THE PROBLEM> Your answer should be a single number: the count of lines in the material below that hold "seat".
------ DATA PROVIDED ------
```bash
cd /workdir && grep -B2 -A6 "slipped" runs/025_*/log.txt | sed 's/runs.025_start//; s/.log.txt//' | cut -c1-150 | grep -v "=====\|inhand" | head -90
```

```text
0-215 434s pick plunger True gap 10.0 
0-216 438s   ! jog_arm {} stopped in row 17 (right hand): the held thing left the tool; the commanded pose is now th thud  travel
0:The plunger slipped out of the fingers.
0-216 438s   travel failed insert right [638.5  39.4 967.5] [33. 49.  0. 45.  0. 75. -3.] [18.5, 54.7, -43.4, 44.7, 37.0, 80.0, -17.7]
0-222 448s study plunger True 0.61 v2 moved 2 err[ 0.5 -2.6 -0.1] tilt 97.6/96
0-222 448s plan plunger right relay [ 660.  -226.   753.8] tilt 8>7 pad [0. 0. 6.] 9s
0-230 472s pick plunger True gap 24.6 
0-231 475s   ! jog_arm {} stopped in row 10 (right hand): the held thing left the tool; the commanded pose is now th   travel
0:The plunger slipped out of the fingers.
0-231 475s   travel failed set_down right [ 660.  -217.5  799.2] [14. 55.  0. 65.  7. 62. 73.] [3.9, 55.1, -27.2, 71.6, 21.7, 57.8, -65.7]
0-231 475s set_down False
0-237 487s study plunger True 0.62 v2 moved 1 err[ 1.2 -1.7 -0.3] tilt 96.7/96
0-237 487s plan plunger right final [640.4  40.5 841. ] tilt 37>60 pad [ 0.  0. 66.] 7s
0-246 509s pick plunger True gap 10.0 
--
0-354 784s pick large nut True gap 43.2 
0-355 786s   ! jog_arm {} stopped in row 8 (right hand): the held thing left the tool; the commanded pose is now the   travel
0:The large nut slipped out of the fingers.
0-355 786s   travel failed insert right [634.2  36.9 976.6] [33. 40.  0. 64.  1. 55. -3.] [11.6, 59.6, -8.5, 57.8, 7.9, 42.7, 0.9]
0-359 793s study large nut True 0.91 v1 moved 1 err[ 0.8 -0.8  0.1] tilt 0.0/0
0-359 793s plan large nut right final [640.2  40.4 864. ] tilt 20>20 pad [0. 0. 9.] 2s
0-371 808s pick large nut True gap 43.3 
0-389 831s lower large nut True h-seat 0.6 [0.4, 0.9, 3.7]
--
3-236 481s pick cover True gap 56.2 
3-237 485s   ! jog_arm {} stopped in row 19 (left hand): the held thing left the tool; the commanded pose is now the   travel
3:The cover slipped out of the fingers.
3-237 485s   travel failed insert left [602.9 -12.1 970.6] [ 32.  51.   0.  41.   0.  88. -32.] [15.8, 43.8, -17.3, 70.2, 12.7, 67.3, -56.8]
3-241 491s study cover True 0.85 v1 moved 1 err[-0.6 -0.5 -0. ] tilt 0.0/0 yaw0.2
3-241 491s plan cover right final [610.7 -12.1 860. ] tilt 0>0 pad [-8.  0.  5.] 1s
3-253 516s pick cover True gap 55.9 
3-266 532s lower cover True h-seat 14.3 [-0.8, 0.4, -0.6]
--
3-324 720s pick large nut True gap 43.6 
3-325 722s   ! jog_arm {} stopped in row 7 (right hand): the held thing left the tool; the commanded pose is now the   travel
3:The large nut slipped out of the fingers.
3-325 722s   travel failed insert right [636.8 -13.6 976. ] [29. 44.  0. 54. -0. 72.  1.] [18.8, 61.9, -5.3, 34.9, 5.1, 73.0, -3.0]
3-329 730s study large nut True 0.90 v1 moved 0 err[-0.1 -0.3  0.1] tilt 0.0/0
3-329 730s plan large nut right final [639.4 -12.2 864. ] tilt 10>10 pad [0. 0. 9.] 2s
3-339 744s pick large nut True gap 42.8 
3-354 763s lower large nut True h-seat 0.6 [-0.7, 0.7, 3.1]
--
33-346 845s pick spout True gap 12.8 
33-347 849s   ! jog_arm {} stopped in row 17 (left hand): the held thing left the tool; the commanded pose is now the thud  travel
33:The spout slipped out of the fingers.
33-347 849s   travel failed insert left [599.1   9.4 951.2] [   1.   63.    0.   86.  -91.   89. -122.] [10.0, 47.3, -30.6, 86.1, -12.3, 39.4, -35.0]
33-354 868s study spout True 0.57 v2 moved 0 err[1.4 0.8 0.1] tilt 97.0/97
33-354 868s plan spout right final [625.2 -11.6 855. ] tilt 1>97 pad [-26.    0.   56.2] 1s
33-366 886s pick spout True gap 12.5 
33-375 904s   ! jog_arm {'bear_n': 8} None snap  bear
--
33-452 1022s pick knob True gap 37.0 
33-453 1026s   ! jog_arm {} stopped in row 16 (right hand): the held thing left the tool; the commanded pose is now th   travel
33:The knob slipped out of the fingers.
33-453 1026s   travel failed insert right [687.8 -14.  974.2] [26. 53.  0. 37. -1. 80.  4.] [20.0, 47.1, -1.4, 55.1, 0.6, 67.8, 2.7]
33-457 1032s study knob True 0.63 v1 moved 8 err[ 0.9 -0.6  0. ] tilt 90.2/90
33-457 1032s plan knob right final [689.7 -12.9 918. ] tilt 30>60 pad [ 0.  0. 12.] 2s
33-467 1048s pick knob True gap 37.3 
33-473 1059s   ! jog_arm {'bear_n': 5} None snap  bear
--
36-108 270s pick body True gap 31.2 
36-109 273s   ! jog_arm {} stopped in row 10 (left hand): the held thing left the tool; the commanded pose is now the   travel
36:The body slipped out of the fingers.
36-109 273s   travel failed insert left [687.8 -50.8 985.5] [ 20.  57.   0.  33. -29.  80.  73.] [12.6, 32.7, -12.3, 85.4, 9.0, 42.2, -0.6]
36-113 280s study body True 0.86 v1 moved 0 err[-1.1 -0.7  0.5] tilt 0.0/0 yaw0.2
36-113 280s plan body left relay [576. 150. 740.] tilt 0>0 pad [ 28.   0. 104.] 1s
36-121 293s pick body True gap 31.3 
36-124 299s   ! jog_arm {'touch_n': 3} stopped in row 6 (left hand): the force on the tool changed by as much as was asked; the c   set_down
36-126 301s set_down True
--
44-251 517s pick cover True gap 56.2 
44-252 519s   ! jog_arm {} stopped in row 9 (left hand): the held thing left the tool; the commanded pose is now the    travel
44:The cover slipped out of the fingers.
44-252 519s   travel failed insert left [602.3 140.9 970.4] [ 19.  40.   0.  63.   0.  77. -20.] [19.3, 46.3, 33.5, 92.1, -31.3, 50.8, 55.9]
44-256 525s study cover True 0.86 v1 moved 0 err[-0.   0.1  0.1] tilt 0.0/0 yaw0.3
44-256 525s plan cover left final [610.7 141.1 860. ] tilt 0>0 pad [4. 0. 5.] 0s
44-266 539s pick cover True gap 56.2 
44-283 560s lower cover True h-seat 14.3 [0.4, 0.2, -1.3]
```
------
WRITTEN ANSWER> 4